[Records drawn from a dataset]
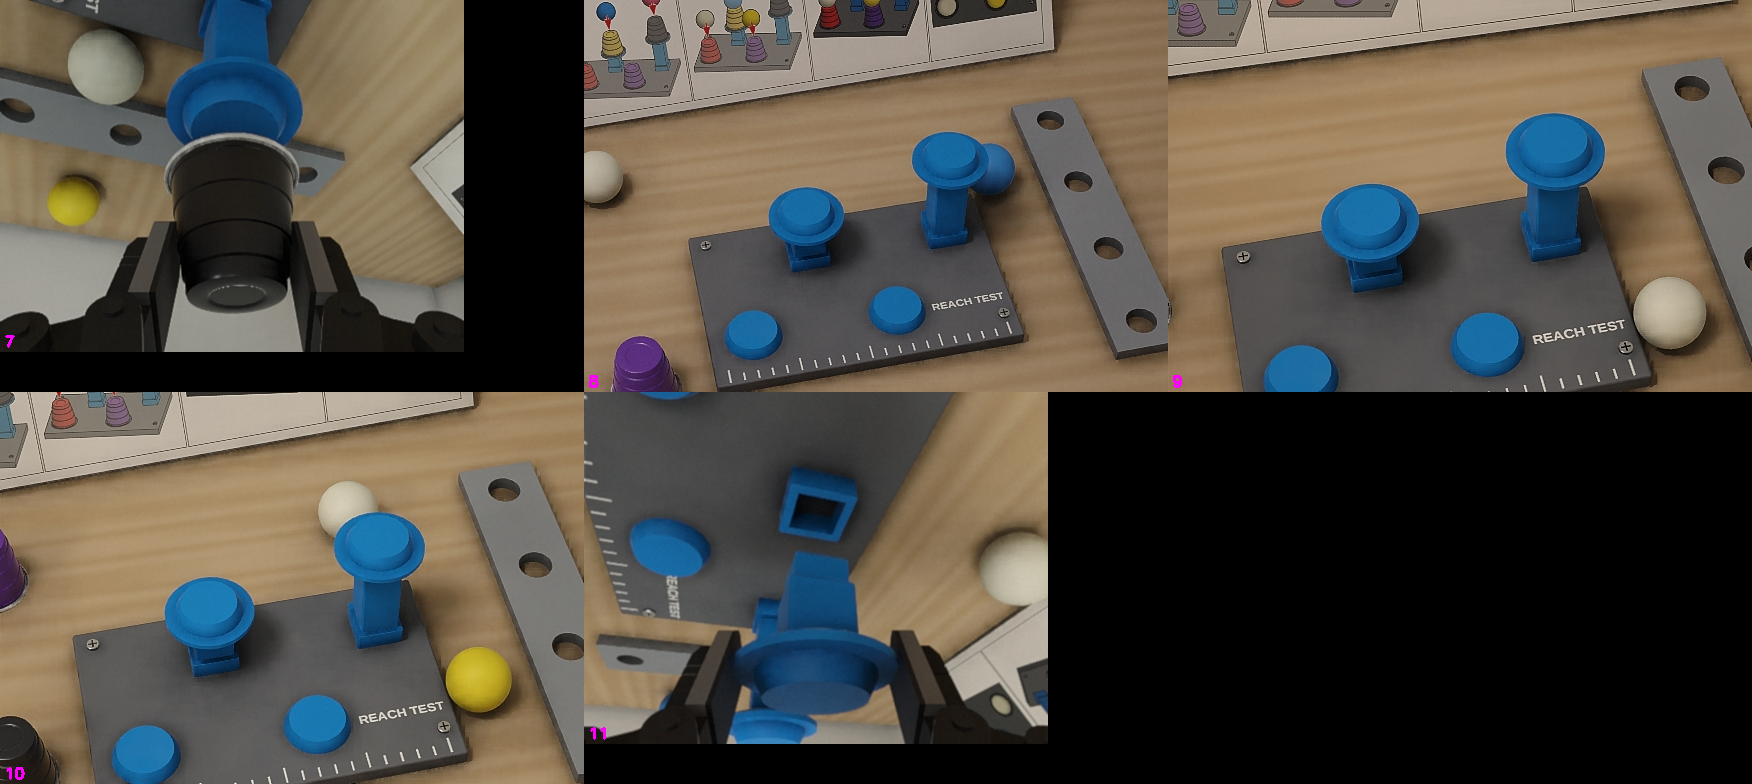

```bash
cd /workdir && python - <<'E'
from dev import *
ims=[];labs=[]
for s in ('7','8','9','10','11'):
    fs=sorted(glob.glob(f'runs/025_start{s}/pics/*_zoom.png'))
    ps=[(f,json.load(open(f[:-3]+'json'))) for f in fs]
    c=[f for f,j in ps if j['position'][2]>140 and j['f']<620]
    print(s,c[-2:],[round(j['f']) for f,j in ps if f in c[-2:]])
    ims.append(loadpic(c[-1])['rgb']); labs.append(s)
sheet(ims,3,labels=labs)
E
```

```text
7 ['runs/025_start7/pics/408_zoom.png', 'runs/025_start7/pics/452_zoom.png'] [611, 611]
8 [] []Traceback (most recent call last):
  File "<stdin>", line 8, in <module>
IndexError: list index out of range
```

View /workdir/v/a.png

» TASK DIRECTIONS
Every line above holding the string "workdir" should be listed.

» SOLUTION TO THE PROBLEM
cd /workdir && python - <<'E'
View /workdir/v/a.png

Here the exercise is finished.